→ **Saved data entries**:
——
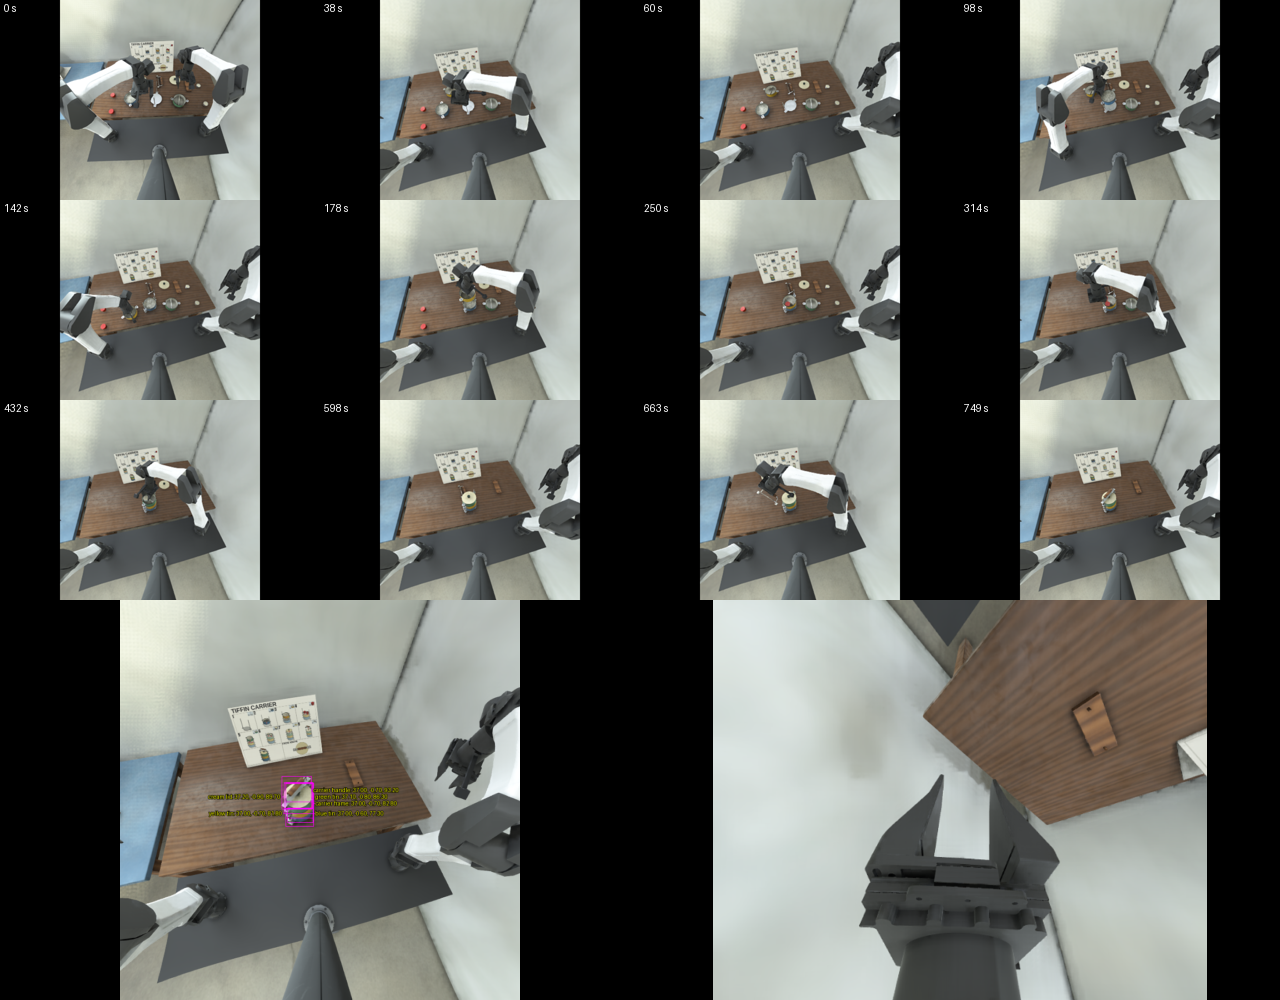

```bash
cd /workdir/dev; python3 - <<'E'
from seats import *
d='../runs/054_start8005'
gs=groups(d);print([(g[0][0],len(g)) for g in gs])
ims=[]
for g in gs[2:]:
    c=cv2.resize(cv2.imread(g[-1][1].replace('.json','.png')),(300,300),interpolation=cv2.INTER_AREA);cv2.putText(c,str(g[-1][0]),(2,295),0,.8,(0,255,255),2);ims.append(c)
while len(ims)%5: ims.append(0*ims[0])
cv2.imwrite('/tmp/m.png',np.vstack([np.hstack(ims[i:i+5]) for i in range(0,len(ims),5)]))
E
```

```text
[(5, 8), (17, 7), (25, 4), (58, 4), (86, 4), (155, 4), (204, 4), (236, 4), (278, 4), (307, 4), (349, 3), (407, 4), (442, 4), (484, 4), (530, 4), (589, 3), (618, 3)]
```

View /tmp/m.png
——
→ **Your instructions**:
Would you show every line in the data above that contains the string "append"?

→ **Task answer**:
    c=cv2.resize(cv2.imread(g[-1][1].replace('.json','.png')),(300,300),interpolation=cv2.INTER_AREA);cv2.putText(c,str(g[-1][0]),(2,295),0,.8,(0,255,255),2);ims.append(c)
while len(ims)%5: ims.append(0*ims[0])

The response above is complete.